Strategic Experimentation with Private Payoffs
Jérôme Renault, Eilon Solan, Nicolas Vieille
TL;DR
This paper extends strategic experimentation in exponential-bandit settings to environments with privately observed payoffs, revealing an encouragement mechanism that raises equilibrium exploration relative to public-outcome benchmarks. It develops a rigorous framework of Nash and sequential equilibria, introduces the encouragement cut-off hat p, and establishes that, in pure reasonable equilibria, the final amount of exploration is at least social optimal up to a small additive gap and at most a constant-factor above it. The analysis yields sharp bounds on over-experimentation and highlights the possibility of significant, yet bounded, over-experimentation under private payoffs; it also clarifies when pure reasonable SE exist or fail and why refinements are necessary.

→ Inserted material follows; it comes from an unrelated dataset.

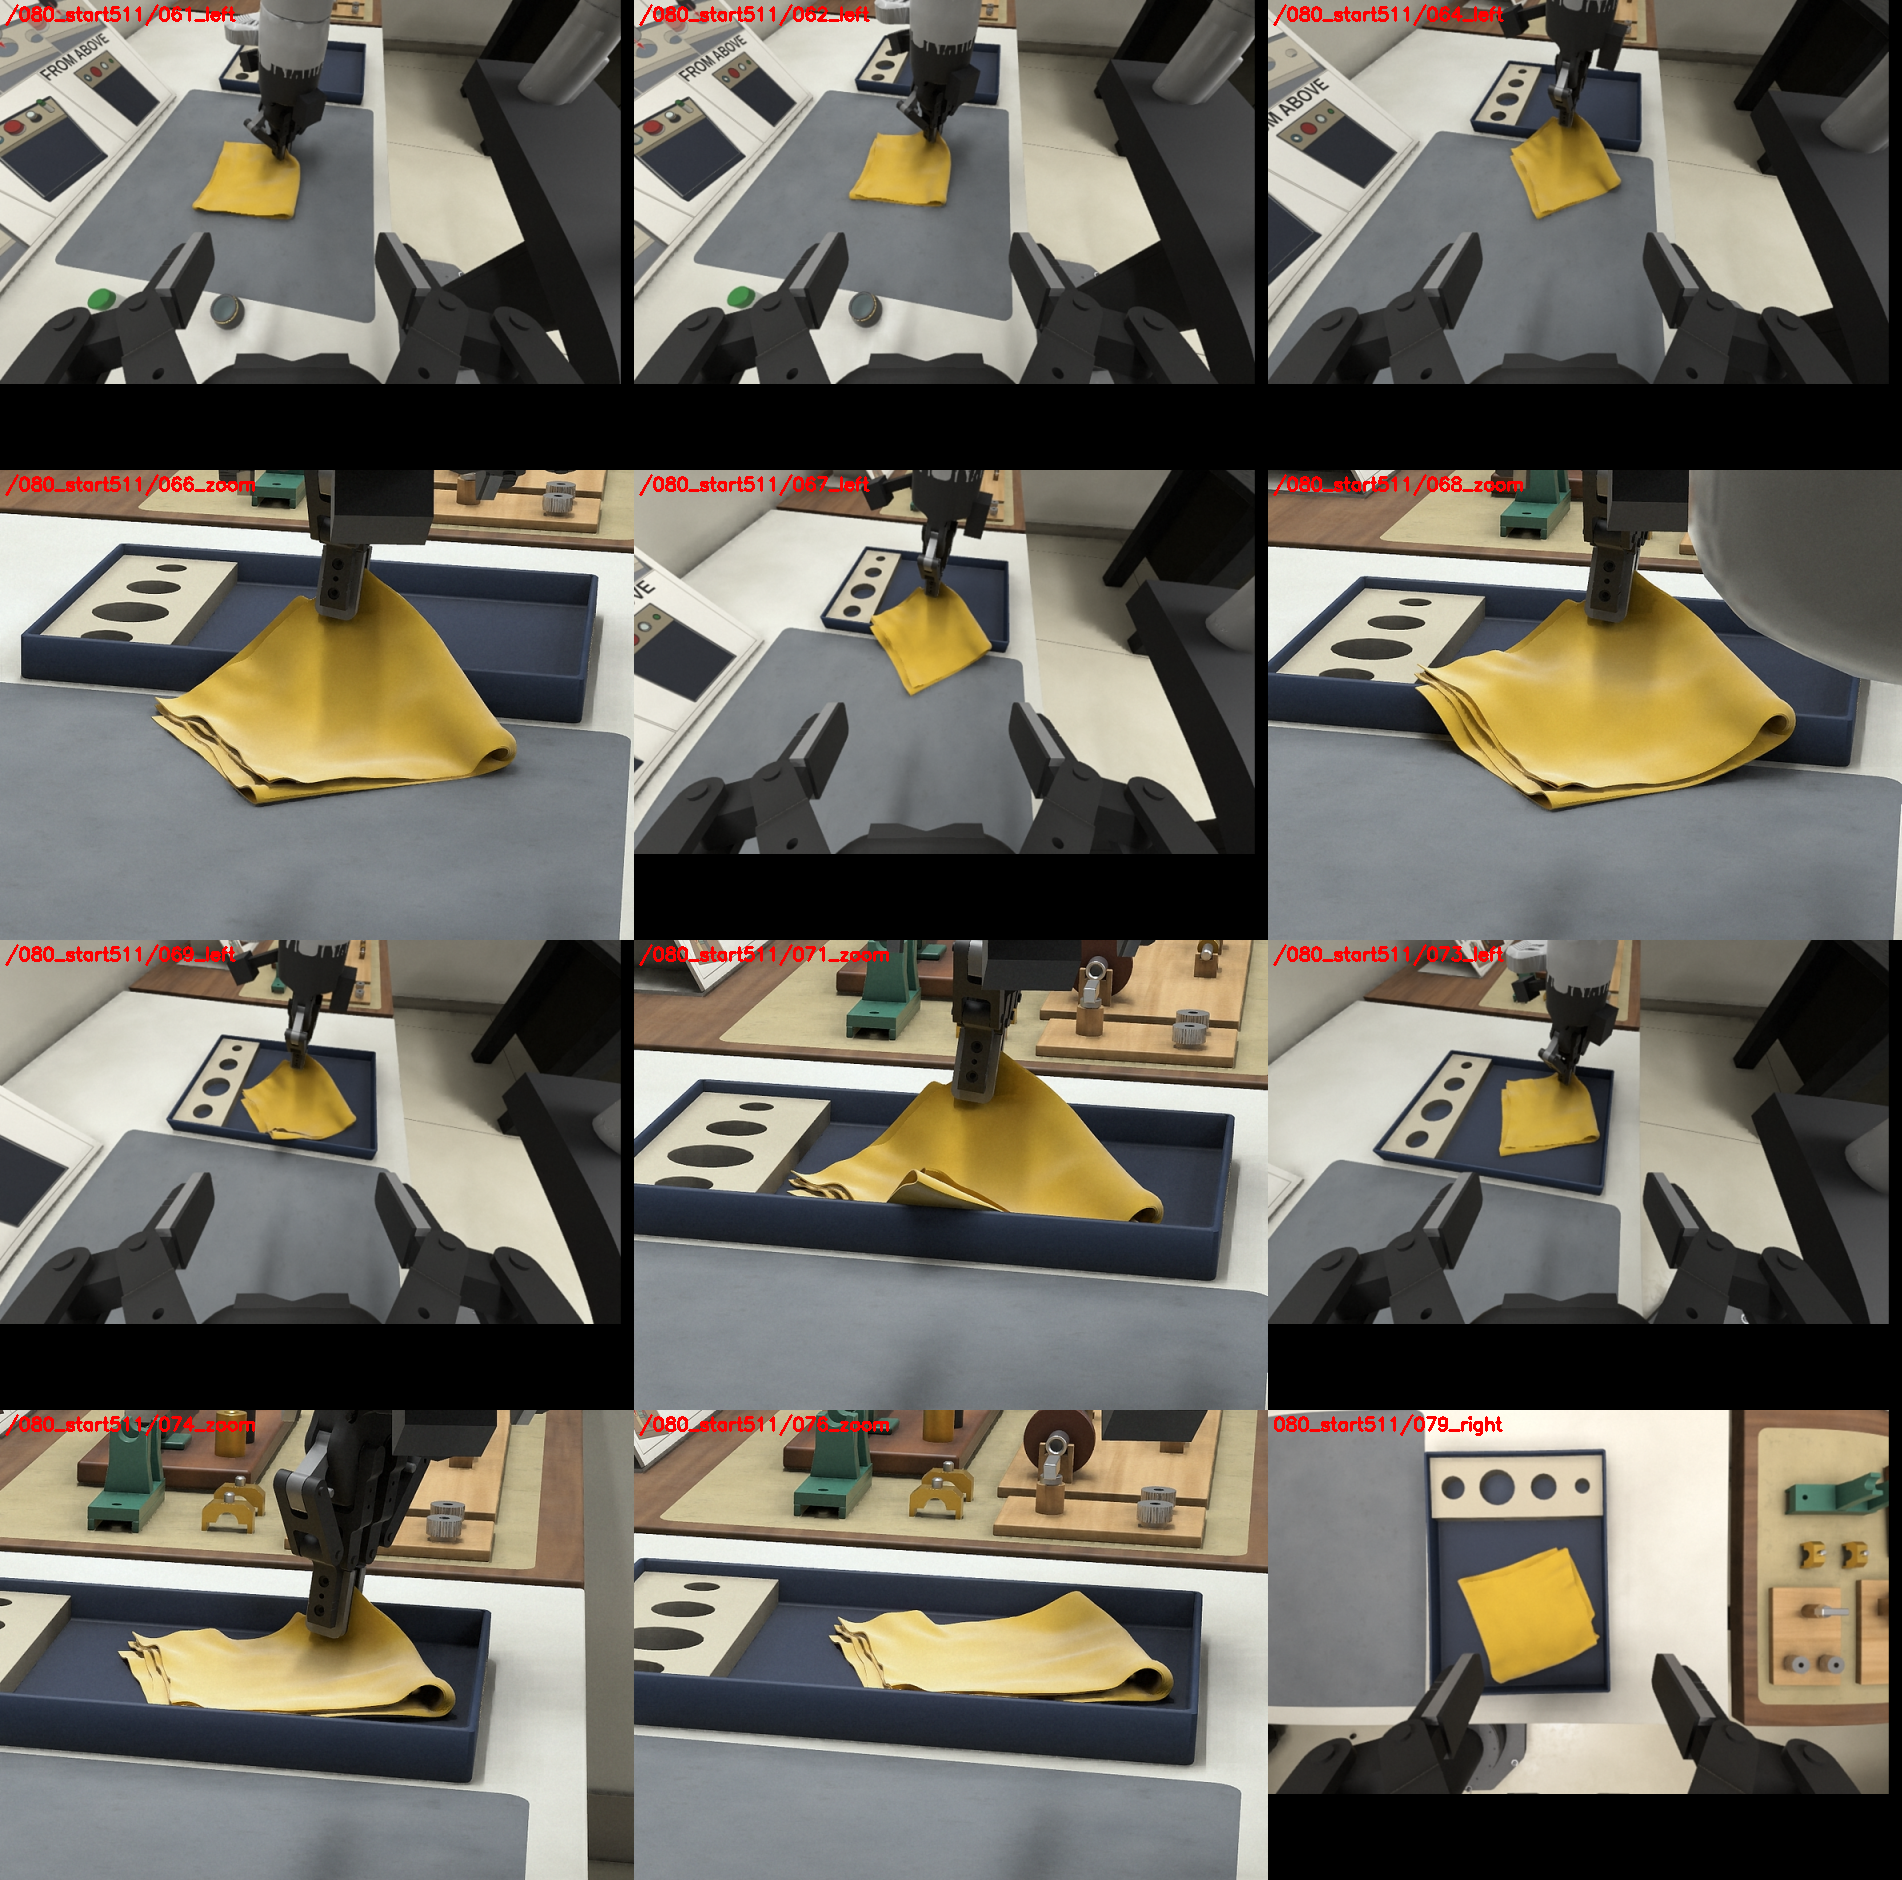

Collectively, the results provide foundational limits on information-driven experimentation and offer a detailed understanding of how private information reshapes strategic learning and welfare in dynamic environments.
Abstract
We study a strategic experimentation game with exponential bandits, in which experiment outcomes are private. The equilibrium amount of experimentation is always higher than in the benchmark case where experiment outcomes are publicly observed. In addition, for pure equilibria, the equilibrium amount of experimentation is at least socially optimal, and possibly higher. We provide a tight bound on the degree of over-experimentation. The analysis rests on a new form of encouragement effect, according to which a player may hide the absence of a success to encourage future experimentation by the other player, which incentivizes current experimentation.